Ve bir de, on üç sene evvel hükümet Dârü’lHikmet’te yüz lira maaş alacak kadar iş görebilecek bir adam nazarıyla bana bakmış, ayda yüz lira maaş vermiş. Bu sekiz senede beni, yarım saat bir köy olan İlâma’ya iki def’adan fazla gitmeye müsaade edilmeyecek derecede ihtilat ve gezmekten men’edildiğim gibi, bir vâridatım, bir malım olmamakla beraber, o köyde benim gibi bir adam çalışacak iş bulamadığımdan ve kimsenin bir şeyini de kabul etmemek, bir meslek-i hayatım olduğundan, çektiğim perîşaniyet ve zarar ve ziyanın takdirini müddeiumûmîliğe havale ederek, ya kitablarımın hepsinin iadesini veyahut bu husustaki zarar ve ziyanımın müsebbiblerinden tazminini dava ediyorum.
Tetimme: Hükümetin kanunu, tarîkat dersi vermeğe ve nusha yazmağa ve nüfuz te’min etmeğe müsaade etmediği ve ben de bunlarla alâkadar olmadığım ve hükümet de yanıma gelen ziyaretçileri hoş görmediği için; ba’zı adam müteaddid def’a tarîkat ve nusha niyetiyle yanıma gelmek istedi. Ben de hükümetin kanununa riayet etmek ve hükümet me’murlarını sebebsiz kuşkulandırmamak için kabul etmeyip reddettim.
Mesmûatıma göre, bu halden muğber olanlar yalan ve asılsız bir sûrette isnâdatta bulunmuş. Böyle hükümetin kanununa riayeten reddettiğim kimseler yüzünden beni böyle sıkıştırmaktan, hilaf-ı kanun hareket etmediğim için böyle azab vermek, kanunu dinlememeye mecbûriyet vaziyetini veriyorlar ma’nası çıkıyor.

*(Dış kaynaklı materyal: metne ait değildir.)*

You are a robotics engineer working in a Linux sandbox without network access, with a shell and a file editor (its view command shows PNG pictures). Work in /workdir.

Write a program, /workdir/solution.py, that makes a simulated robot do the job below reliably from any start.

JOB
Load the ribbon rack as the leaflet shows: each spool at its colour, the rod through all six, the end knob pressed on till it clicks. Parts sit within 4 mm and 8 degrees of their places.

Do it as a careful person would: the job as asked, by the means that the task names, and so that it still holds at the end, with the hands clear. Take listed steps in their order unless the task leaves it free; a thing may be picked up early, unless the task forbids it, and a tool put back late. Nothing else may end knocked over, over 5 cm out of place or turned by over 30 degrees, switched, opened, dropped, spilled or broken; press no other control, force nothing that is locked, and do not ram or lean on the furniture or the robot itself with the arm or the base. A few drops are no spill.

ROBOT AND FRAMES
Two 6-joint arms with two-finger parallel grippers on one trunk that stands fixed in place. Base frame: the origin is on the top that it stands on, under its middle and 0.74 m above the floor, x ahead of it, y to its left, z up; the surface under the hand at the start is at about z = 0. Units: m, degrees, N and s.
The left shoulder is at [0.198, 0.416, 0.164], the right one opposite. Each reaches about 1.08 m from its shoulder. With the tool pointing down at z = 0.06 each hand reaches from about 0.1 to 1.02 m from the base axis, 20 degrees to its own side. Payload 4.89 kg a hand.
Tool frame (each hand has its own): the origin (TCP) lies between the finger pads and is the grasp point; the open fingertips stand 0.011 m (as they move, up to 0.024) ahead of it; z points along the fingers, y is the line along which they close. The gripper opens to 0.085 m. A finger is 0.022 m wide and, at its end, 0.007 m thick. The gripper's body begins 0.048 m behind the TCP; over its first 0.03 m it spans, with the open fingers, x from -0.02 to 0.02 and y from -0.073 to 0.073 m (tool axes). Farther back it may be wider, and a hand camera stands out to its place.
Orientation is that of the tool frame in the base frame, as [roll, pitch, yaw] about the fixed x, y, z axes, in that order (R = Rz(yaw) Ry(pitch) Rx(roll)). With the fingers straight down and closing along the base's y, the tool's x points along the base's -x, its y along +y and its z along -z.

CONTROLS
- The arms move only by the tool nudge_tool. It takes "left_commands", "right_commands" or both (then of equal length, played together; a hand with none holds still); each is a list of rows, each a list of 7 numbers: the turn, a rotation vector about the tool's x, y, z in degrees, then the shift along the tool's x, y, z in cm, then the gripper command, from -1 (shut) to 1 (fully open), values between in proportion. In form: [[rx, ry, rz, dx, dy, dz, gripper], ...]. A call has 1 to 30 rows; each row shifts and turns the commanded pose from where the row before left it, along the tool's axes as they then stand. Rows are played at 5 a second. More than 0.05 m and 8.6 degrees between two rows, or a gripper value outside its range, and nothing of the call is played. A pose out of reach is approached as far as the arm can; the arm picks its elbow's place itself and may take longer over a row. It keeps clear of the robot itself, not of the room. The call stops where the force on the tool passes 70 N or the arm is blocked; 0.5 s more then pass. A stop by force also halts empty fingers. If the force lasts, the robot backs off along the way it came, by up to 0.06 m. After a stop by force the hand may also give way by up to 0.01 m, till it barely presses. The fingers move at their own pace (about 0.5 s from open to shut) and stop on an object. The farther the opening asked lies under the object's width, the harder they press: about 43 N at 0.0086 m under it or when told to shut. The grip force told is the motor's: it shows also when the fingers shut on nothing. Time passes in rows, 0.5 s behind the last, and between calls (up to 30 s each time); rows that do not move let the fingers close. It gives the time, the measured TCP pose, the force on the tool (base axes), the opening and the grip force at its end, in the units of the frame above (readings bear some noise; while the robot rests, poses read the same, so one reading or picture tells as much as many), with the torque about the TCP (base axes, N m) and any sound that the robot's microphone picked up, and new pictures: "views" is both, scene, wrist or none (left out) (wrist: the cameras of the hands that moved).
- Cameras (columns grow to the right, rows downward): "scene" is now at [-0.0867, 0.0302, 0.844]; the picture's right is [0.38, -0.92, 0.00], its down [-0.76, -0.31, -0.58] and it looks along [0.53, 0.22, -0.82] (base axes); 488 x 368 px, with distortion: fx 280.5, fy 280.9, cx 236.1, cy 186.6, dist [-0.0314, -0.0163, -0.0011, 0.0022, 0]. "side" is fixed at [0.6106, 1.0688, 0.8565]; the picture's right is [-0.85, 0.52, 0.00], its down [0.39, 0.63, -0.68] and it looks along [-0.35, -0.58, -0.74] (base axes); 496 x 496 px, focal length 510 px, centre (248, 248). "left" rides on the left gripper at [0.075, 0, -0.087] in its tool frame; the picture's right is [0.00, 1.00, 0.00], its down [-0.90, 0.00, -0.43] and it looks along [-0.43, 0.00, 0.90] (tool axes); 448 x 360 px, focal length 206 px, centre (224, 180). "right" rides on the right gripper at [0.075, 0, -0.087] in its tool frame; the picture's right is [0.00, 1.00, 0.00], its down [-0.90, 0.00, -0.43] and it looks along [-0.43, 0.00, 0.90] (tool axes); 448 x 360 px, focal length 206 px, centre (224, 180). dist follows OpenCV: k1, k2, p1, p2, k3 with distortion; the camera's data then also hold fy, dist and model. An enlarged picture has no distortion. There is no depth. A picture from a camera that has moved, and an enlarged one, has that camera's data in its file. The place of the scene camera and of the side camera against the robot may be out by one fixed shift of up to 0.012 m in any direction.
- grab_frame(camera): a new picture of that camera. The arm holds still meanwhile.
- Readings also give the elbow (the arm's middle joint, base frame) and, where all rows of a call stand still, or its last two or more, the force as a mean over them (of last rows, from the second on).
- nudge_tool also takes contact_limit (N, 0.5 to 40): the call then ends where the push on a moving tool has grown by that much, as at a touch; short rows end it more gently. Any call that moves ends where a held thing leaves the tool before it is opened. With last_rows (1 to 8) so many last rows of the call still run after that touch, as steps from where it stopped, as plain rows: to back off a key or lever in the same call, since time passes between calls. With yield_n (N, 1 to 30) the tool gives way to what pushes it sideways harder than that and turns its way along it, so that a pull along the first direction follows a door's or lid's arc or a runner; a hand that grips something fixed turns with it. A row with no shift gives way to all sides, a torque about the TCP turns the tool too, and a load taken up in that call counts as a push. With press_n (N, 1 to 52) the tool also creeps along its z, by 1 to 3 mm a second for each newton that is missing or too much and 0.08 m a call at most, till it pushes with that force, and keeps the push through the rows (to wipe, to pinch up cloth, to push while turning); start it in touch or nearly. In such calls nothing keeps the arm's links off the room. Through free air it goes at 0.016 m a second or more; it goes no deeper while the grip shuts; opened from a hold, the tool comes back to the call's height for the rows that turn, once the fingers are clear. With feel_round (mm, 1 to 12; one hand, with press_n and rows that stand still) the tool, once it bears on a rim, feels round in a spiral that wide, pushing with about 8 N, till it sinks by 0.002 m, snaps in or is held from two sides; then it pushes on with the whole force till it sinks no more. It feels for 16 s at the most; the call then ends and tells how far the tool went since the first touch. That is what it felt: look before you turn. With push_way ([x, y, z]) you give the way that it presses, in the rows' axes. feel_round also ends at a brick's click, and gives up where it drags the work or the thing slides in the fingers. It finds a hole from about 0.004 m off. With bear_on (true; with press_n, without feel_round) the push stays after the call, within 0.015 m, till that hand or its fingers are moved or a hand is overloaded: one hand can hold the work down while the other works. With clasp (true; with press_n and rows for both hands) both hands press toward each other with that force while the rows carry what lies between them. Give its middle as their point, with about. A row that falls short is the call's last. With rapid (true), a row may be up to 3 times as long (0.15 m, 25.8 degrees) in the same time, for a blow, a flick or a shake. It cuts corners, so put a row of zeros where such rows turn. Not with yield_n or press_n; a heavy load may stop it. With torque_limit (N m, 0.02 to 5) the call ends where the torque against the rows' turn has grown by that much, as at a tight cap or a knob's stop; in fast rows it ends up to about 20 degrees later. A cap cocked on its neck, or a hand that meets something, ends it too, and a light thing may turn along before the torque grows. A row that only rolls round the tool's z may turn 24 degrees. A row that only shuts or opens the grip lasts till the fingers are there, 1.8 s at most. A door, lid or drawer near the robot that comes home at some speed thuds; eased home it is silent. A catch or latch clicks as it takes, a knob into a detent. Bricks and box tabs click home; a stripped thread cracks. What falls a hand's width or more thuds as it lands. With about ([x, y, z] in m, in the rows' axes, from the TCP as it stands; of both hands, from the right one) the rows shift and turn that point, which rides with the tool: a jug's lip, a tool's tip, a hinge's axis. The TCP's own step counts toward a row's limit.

Dokuz senedir dünyevî hayatıma gelen her türlü işkencelere tahammül edip sabrettim, sükût ettim. Fakat dünyalarına karışmadığım halde, böyle hayat-ı uhreviyeme sû’-i kasd sûretindeki taarruz karşısında sabrım tükendi. Hakkımı aramak için ikame-i davaya mecbûr oldum.
Said Nursî
Nâşir
-----------------------
(Hâşiye): Cây-ı dikkattir ki, sekizdokuz seneden beri zulüm ve tazyikat altında gizlemeye mecbûr olduğum en eski ve en mahrem evrakları âni olarak taharri edip hiçbir şey bırakmayarak alındığı halde, mûcib-i telaş ve dâî-i endişe ve medâr-ı hicab ve hacâlet bir şey bulunmaması; garazkâr su’-i zanlı ehl-i dünyanın ona karşı ettikleri haksız tazyikat ve tarassud ne kadar çirkin ve hatâ olduğunu gösteriyor.
Acaba onu ittiham eden ve kendini vatana ve millete sâdık tevehhüm eden ehl-i dünyanın en büyük me’murundan en küçüğüne kadar, değil sekizdokuz sene, belki sekizdokuz ay zarfında en mahrem ve en gizli evrakı meydana meydana atılıp tedkik edilse, ona telâş verecek ve utandıracak sekizdokuz madde çıkmaz mı?